その冷たい表情にヤンキーは捨て台詞もなく慌てて姿を消した。
「はーっ…やれやれっと、君大丈夫?」
「は…い、あ、ありがとうございます!」
足元で無残にボロボロになった本を拾い上げて僕の方に渡してきた。
「ボロボロになっちゃったね」
間に合わなくてごめんね?と頭をぽん、と叩かれた。
目の前に戻ってきた本の惨状にさっきまでの恐怖とこの本を守れなかった悔しさに自分でも驚くほど視界が滲んでいく。
「よしよしーその本は君にとってとても大事なものだったんだね……」
また頭をポンポンと軽く叩かれて、俺の涙腺は完全に崩壊した。
「くっ…うぅ……」
「わっ、ちょ、ま!今ここで 泣かれたらまるで俺が泣かせたみたいじゃないーーーちょっとこっち来て!

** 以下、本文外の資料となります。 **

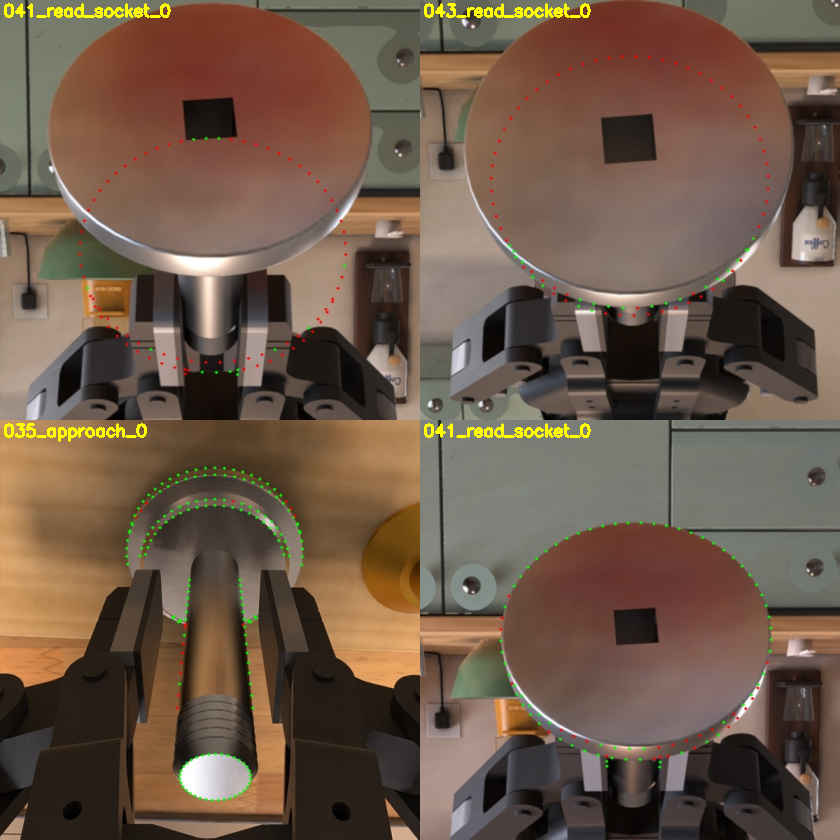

そうやって女々しく涙を流している間に、いつの間にかカフェのような場所に連れてこられて今に至る……
「あんな事があったばっかりだから全てが疑わしく見えるんだろうけど、完全に単なる慈善だよ?」
だから遠慮なく食べてよ、せっかく作ったのに冷めちゃったらこのホットケーキ可哀想でしょ?と言われ、恐る恐る口に運ぶ。
「……おいしい」
本当に美味しい!
ホットケーキがこんなに美味しいなんて……
「ふふっ美味しいなら良かったよ」
なんたって俺が作ったんだからね☆とウインクを投げてくる男に、張り詰めてた緊張は一気に溶けて思わず吹き出してしまった。
「ふふ、あははっ!」
「そうそうー美味しいものはやっぱり笑顔で食べなきゃね」
ひとしきり笑って落ち着けば、さっきのお礼を改めて口にすると「ただのおせっかいだから気にしなくていいの!ああいうやつが嫌いなだけだから」と笑ってまた頭をなでられた。
「でも……なにかお礼をしたいんですが」
お金とかはあまりないけど、あのまま助けてもらえなかったら俺は今頃何ヶ月病院のベッドの上だったのかわからないから……
「えー?そう言われてもなぁお礼が欲しくて助けたわけじゃないし」
俺の言葉に「うーん」としばらく悩んだあと小さく「あっ」と呟いて満面の笑みをこっちに向けーーー
「このカフェでバイトしてくんない?
と名案と言わんばかりに楽しそうに言った。